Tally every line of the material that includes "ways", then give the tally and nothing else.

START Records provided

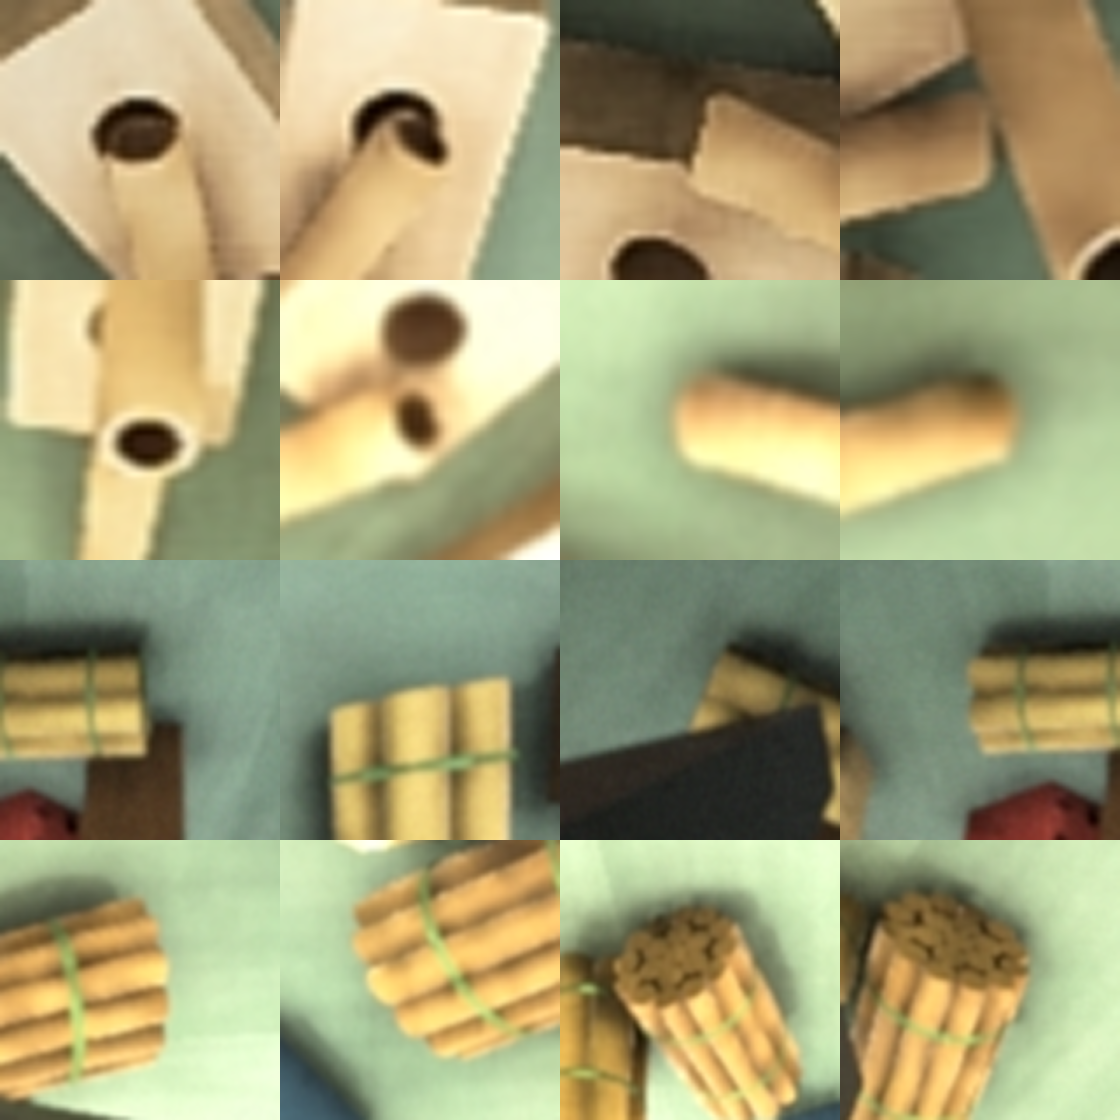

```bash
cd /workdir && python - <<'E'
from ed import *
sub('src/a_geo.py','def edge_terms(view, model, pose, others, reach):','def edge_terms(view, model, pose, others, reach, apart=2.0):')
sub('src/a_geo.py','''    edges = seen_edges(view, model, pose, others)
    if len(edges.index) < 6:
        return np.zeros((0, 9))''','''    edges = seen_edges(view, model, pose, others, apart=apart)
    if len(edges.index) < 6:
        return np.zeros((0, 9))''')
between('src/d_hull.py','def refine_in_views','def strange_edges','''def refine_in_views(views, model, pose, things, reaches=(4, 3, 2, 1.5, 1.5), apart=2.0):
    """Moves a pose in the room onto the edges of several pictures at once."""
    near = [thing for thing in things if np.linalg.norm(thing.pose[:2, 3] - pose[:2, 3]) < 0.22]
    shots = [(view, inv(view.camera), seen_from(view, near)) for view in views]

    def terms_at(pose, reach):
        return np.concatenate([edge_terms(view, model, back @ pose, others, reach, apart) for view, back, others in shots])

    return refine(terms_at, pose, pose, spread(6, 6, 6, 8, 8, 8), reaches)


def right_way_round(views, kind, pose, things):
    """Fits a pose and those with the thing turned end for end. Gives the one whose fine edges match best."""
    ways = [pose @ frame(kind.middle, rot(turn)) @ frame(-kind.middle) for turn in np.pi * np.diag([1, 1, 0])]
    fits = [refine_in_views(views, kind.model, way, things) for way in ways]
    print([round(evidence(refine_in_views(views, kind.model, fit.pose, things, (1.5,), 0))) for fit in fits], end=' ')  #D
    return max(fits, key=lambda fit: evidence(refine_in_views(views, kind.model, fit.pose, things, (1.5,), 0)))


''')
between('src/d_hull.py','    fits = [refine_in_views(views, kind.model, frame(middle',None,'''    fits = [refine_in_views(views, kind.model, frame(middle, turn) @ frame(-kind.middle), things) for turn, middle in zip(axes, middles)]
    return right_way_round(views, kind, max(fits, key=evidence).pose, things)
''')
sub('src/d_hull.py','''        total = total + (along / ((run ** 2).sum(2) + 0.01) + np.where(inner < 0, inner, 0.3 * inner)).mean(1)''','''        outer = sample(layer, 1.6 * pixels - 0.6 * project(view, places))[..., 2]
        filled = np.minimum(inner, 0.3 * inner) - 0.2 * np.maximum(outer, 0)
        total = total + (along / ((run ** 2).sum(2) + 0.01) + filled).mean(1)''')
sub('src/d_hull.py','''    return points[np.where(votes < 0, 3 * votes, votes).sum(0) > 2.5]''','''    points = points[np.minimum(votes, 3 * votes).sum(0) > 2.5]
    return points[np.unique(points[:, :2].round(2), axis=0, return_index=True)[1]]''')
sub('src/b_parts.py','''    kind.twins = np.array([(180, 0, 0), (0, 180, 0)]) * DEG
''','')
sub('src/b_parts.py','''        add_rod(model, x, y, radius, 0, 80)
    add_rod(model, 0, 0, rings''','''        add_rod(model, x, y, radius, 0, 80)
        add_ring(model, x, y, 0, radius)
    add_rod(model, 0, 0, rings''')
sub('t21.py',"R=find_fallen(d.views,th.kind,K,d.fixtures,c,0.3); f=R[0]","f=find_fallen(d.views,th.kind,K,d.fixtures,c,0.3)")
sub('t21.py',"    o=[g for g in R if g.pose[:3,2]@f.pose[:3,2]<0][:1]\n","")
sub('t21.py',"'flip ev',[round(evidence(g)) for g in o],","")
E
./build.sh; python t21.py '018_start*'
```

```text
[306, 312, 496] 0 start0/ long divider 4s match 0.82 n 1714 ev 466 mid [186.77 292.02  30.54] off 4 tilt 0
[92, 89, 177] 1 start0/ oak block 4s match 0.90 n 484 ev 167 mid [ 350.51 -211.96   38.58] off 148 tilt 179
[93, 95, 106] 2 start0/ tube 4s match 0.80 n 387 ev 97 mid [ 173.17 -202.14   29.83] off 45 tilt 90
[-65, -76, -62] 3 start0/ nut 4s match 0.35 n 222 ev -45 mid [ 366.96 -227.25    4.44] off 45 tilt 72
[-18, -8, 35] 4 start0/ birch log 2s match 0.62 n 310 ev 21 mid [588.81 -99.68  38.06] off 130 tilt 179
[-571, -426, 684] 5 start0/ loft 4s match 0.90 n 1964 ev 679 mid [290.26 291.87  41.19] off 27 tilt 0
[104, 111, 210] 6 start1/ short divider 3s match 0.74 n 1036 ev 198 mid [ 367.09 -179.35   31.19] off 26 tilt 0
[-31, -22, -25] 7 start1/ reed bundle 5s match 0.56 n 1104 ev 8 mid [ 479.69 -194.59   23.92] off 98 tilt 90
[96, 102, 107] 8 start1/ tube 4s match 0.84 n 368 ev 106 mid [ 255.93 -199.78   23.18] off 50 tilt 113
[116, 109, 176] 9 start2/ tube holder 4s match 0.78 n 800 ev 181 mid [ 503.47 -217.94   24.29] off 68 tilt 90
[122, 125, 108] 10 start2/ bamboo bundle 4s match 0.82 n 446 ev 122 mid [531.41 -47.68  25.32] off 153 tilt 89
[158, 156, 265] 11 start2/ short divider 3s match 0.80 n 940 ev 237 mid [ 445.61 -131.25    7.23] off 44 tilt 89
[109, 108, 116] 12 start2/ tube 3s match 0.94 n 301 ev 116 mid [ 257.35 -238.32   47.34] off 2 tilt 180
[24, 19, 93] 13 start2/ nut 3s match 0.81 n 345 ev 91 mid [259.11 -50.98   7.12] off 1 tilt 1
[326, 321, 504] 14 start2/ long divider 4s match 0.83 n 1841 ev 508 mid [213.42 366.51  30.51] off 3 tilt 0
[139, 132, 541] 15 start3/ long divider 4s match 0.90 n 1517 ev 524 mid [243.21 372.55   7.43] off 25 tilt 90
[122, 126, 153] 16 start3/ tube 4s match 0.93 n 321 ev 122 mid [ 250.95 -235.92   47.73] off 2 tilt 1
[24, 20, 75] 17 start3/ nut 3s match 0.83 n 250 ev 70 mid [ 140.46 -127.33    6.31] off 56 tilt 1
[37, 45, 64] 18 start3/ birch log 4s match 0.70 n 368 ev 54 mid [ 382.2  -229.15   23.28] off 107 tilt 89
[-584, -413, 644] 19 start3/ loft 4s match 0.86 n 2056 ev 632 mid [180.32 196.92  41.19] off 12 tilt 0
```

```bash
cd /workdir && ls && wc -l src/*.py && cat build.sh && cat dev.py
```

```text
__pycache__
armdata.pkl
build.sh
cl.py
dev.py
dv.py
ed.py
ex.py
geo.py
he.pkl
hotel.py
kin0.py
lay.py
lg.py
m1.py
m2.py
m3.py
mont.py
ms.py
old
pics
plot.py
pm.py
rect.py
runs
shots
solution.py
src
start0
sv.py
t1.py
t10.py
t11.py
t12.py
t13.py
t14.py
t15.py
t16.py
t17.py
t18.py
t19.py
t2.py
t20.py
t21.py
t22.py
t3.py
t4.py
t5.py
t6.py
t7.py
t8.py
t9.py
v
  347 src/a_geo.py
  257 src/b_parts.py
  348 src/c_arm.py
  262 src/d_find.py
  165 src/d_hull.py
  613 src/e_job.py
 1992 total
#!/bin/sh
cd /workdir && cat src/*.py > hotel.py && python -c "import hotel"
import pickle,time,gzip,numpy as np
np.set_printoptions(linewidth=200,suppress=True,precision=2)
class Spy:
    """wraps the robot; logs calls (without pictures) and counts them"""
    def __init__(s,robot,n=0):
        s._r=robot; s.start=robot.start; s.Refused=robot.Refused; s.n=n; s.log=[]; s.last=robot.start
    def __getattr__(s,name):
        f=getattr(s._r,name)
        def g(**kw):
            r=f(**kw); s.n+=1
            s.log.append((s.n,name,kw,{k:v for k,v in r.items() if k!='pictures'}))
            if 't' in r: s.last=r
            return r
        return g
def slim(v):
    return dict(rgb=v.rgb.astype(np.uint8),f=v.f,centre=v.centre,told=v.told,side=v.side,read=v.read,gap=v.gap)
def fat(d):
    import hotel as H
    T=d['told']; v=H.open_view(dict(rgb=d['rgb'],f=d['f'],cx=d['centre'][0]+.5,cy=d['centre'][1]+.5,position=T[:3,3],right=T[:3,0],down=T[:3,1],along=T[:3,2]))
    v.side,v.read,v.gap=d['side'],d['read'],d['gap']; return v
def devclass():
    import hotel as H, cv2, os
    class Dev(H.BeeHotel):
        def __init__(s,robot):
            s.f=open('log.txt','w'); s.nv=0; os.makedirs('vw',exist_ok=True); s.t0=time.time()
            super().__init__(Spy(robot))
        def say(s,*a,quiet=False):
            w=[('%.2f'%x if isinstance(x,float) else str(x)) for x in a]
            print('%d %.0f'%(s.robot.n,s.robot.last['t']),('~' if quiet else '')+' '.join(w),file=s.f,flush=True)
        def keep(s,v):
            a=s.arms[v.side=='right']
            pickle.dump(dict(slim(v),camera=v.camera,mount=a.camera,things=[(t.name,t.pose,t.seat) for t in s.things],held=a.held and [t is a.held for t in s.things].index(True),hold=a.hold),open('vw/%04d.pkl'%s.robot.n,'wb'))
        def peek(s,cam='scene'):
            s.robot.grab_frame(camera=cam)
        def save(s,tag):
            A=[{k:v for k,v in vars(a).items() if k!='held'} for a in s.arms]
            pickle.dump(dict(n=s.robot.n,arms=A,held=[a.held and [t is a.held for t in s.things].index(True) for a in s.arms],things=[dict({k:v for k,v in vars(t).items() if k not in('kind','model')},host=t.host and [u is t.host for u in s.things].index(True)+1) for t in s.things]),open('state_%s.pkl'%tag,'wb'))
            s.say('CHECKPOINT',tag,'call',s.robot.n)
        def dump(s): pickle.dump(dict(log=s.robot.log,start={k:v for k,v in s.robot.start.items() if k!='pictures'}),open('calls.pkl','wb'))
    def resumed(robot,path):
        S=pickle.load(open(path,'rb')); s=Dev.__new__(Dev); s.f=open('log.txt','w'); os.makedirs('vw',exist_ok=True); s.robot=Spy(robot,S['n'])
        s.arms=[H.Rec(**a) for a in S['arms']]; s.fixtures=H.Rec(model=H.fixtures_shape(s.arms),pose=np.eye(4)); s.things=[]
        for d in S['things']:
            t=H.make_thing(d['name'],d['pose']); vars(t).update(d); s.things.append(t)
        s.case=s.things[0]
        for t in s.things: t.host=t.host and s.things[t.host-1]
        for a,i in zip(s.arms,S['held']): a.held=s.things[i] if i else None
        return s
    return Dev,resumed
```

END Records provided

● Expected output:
2